March 10th, 2007 by Alasdair

I was reading an article by BoingBoing pundit, SF author and copywonk Cory Doctorow in Make magazine the other day (I’m afraid that there’s only tiny snippet of the article available for free on-line.)

He’d visited the Greenwich Maritime Museum, full of hundred-year-old sextants, and even older devices that people used to find their way around the world before we all had satnav on our dashboards, and was struck by the “no photography” signs everywhere. Surely, he thought, most of these things cannot possibly be in copyright? Surely the museum cannot prevent others reproducing them if they so desire?

So he asked about it. No, they weren’t in copyright. No, there was nothing there likely to be damaged by a camera’s flash. The musuem just wanted to safeguard it’s postcard sales, and prevent people from taking any mementos home that they did not have to pay for.

Doctorow makes the passionate, strident, and quite correct argument that this is a complete betrayal of everything a good museum should stand for.
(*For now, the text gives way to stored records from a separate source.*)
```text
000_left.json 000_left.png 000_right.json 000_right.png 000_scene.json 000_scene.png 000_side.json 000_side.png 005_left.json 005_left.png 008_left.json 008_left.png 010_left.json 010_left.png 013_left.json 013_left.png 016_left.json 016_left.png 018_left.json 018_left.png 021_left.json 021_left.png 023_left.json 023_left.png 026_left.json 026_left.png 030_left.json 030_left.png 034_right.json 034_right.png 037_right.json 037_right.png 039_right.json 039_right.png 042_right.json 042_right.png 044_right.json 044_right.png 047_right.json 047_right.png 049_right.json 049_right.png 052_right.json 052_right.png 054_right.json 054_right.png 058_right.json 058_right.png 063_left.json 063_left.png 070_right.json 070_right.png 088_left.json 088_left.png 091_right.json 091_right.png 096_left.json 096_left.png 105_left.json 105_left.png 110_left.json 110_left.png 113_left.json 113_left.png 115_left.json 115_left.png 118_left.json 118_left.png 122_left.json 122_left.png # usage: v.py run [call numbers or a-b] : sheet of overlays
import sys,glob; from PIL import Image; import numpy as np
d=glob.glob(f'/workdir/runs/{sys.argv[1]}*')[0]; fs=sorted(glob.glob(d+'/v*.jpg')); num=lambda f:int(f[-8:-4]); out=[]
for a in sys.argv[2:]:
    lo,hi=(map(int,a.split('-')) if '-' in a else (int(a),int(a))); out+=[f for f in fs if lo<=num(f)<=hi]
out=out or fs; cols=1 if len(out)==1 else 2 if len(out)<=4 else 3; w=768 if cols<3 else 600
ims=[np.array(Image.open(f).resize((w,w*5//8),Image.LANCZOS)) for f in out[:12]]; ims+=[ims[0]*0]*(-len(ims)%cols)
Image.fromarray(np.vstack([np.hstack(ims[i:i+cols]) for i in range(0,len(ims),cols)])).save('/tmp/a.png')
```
Copyright (ostensibly) exists to ensure that a creator is fairly recompensed in their lifetime. It exists to ensure that there is an incentive for people to produce the artifacts and technologies that shape our culture. But it runs out for a reason – because these things are too valuable to be allowed to remain in the possession of any one person or institution.

Which is of course, also the reason we have museums and art galleries. They provide places that the public can see, interact with, and be inspired by these things. They are the custodians of our culture. Doctorow’s argument is that by preventing photography, especially just because they want the money, the museums are betraying that trust in a massive and disgusting manner.

The argument, is of course, not that simple. Museums are expensive things to run – the cost of curating, preserving, and securing these objects is enormous, and most of them (in the UK, anyway) don’t charge, or don’t charge much for access. Surely there’s a reasonable argument to be made that their attempts to force cash out of people are quite justified?

Well, only up to a point, in my view. I firmly believe that you can accurate judge a culture’s level of civilization by how it treats its libraries and museums. If the museums are expensive to run, that’s not an reason to allow them to attempt to crowbar more money out of the public, that’s a reason to give them more public money.

But even aside from that argument, there is of course the possibility that the museum is simply not allowed to permit photography on certain works – that they remain in copyright, and that the museum has no choice but to disallow photography, under the terms that the owner or creator has allowed them to be exhibited under.

But on the other hand, surely it’s mostly Modern Art that this would apply to? And surely Modern Art has the least leg to stand on? Even aside from the fact that most of these works have been photographed over and over again, turning up in all sorts of media-related discussions, there’s a sizeable body of modern art that is derived from reproducing (or even simply appropriating and re-presenting) other people’s work – from Warhol’s Brillo Boxes to Duchamp’s Fountain. Surely it’s the height of hypocrisy for the owners of this body of art to attempt to prevent it’s reproduction and remixing into new forms?